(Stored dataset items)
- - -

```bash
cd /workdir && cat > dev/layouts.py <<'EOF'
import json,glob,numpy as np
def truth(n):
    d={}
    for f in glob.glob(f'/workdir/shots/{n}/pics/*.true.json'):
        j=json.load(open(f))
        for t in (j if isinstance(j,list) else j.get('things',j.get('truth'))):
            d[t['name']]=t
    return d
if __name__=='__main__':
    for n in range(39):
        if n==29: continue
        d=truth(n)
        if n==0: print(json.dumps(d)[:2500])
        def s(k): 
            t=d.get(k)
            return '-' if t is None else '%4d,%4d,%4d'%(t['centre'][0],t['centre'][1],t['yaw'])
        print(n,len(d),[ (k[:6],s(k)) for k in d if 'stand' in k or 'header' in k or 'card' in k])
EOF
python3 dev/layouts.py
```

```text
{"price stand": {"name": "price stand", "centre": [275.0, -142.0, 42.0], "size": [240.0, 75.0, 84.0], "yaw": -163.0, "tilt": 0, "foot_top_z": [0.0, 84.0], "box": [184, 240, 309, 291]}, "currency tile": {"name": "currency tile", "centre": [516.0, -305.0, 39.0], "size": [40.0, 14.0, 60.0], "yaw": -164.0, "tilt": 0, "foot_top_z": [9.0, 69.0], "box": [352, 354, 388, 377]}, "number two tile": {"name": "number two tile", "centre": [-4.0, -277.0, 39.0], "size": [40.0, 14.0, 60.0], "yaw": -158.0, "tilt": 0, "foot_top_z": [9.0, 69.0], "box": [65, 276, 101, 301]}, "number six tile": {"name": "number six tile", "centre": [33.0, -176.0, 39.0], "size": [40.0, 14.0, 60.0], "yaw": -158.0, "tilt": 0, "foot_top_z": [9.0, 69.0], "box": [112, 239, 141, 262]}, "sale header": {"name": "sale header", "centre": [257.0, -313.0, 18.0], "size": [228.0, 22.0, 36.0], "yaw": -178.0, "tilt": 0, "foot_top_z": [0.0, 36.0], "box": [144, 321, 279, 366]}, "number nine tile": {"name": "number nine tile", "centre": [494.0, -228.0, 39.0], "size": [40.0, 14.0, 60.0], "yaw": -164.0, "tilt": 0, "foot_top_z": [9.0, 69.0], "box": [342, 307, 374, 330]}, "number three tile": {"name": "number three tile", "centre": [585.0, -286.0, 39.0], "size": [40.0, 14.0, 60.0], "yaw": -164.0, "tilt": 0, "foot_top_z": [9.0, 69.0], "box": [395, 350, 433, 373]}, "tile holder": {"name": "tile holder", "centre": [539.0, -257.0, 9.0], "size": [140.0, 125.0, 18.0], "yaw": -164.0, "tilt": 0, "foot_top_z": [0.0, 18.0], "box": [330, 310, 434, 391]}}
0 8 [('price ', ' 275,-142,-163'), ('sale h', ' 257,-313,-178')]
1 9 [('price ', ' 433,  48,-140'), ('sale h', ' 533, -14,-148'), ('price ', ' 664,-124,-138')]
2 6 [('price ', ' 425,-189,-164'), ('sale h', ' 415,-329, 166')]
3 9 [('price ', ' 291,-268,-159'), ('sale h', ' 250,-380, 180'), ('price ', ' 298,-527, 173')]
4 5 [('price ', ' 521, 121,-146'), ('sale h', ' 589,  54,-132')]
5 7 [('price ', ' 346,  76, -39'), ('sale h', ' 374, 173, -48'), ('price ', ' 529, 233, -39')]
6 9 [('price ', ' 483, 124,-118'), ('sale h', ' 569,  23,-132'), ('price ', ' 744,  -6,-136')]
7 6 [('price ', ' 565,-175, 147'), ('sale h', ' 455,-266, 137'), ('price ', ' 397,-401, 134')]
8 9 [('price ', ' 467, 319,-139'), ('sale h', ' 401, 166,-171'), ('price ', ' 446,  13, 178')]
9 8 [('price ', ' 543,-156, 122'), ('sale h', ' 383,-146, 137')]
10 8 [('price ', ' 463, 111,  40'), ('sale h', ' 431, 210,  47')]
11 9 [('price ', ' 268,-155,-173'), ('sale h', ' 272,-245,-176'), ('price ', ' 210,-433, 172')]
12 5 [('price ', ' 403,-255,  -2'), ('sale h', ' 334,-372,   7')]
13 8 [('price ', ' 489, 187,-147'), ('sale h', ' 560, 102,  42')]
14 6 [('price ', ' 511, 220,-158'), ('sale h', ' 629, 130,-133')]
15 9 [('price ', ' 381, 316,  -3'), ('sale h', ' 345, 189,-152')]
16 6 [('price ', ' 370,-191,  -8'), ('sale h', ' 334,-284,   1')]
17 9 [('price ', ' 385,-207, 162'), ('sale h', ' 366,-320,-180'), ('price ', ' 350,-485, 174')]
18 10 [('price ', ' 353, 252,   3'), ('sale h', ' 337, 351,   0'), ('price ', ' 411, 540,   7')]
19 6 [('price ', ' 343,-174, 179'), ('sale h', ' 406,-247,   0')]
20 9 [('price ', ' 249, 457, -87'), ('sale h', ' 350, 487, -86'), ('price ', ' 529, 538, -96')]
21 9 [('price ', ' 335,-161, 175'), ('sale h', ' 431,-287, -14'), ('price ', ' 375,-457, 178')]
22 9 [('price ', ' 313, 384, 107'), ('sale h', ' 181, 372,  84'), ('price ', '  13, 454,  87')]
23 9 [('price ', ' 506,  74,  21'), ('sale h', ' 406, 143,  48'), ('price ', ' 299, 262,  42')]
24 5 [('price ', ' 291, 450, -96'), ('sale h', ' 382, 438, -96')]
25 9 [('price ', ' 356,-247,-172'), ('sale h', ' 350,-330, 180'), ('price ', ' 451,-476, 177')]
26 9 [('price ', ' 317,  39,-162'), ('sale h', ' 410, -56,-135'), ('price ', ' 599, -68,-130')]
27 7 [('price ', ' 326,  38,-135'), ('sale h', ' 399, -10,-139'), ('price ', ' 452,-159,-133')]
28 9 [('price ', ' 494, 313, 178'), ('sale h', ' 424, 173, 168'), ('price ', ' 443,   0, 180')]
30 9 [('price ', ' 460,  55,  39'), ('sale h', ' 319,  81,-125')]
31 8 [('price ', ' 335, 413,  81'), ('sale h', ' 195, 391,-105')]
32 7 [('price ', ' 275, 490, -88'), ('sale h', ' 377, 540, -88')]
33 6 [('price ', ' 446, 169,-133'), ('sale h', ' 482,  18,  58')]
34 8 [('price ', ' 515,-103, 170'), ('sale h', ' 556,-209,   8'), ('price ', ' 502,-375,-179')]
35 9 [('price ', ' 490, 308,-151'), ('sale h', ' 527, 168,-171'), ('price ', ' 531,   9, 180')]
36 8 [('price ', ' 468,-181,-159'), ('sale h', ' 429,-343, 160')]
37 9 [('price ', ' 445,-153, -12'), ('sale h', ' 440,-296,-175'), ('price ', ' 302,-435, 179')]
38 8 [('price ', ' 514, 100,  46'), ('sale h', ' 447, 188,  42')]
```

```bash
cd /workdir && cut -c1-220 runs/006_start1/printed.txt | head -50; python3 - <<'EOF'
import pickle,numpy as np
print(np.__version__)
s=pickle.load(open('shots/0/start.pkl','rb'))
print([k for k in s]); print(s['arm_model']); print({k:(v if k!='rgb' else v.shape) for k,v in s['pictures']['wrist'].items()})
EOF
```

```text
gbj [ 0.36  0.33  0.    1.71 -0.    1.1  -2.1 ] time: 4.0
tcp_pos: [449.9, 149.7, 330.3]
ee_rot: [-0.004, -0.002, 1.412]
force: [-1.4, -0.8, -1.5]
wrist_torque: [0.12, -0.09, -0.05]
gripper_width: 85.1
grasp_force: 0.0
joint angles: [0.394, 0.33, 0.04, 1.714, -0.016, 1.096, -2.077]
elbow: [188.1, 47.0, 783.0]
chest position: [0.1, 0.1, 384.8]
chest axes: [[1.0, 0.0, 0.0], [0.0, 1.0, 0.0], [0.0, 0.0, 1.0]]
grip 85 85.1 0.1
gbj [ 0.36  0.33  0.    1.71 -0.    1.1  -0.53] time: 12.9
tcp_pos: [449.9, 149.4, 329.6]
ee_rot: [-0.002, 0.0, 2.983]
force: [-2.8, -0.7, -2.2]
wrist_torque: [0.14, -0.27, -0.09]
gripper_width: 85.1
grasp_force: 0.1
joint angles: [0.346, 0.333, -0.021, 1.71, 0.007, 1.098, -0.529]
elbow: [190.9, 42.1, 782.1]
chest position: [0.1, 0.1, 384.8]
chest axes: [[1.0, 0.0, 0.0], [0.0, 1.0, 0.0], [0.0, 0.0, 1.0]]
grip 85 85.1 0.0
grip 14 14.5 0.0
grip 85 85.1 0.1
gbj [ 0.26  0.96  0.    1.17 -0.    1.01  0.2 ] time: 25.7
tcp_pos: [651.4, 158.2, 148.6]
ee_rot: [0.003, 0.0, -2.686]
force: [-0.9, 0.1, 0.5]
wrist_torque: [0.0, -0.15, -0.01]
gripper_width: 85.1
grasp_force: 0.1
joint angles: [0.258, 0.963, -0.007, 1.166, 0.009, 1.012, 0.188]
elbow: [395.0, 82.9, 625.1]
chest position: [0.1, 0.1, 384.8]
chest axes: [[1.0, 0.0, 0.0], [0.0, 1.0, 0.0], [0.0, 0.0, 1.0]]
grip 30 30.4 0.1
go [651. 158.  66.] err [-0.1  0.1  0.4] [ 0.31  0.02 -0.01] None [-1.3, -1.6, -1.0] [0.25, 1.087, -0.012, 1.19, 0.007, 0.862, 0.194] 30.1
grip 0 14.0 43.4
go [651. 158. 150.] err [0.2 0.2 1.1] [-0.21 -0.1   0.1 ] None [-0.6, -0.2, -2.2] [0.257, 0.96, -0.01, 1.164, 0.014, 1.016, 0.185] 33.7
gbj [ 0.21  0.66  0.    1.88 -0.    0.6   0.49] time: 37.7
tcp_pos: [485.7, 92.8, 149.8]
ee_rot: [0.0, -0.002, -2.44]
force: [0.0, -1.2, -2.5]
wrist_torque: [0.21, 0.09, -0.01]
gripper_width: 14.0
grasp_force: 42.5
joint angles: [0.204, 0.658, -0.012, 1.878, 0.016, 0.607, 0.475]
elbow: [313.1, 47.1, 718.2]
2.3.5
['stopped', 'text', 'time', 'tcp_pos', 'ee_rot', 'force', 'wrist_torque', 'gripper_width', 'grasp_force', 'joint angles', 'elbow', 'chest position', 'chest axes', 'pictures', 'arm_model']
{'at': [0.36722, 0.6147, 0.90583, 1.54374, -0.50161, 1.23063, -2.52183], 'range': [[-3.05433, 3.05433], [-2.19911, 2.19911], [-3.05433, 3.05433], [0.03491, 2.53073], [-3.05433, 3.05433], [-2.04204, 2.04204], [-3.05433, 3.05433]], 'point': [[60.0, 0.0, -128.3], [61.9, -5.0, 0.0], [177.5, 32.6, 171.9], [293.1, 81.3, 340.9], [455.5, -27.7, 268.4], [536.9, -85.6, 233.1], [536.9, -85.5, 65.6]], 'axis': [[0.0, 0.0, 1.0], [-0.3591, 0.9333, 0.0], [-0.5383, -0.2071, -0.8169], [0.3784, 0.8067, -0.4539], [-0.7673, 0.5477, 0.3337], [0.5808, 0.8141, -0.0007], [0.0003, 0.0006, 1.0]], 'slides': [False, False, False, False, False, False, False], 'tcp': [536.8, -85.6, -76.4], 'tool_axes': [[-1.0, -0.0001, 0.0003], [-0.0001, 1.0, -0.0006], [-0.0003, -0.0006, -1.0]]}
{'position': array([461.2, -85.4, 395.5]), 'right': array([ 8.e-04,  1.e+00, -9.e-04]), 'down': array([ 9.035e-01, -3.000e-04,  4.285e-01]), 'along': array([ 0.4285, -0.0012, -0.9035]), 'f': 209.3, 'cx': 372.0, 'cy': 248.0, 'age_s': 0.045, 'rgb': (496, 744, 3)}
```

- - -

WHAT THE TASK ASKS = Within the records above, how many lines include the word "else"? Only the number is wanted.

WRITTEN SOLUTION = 3